Thanksgiving@400
It's the quadricentennial, double what it was in the nation's bicentennial in 1976. But in many ways the quadricentennial is more meaningful than the bicentennial. 1776 was already 150 years after Plymouth Rock, and the initial ideologies were already set in stone.
It obviously wasn't called Thanksgiving originally and the history is vague on that point, as is the slaughter and consumption of turkey. So a lot of it is a stitching together of mythologies into a tapestry that we behold today. It's a huge work of art in itself, which means it isn't history per se.

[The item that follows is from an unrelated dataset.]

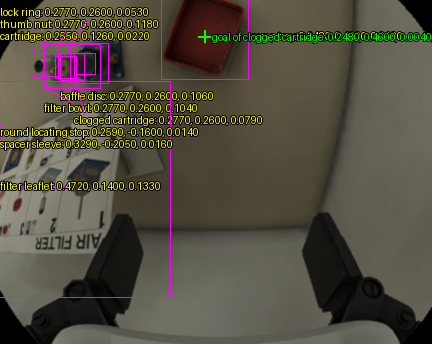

What was particularly notable to me is the painting by Jennie Augusta Brownscombe (above), initially painted in 1914, then revised in 1925 to remove the headdresses of the Native Americans, apparently because it wasn't historically accurate, or the more cynical explanation that the person who commissioned it or asked to buy it, requested that it be "redacted". Only history knows but it makes the point that sometimes absent proof, people can make up all kinds of narratives. There is a similar expurgation in Henri Toulouse-Lautrec's painting At The Moulin Rouge which had the right side of the painting cut off because one of the owners thought the green face of the dancer was too strange.
In terms of the music that might have been made there, I'm assuming it would have been percussion instruments and voices. If there were stringed instruments used it would have been a violin, wood flutes probably easily survived the sea journey, and perhaps a pump organ of some kind. It would have been devotional in nature, certainly not pagan, and a continuation of the music that would have been made on the ship.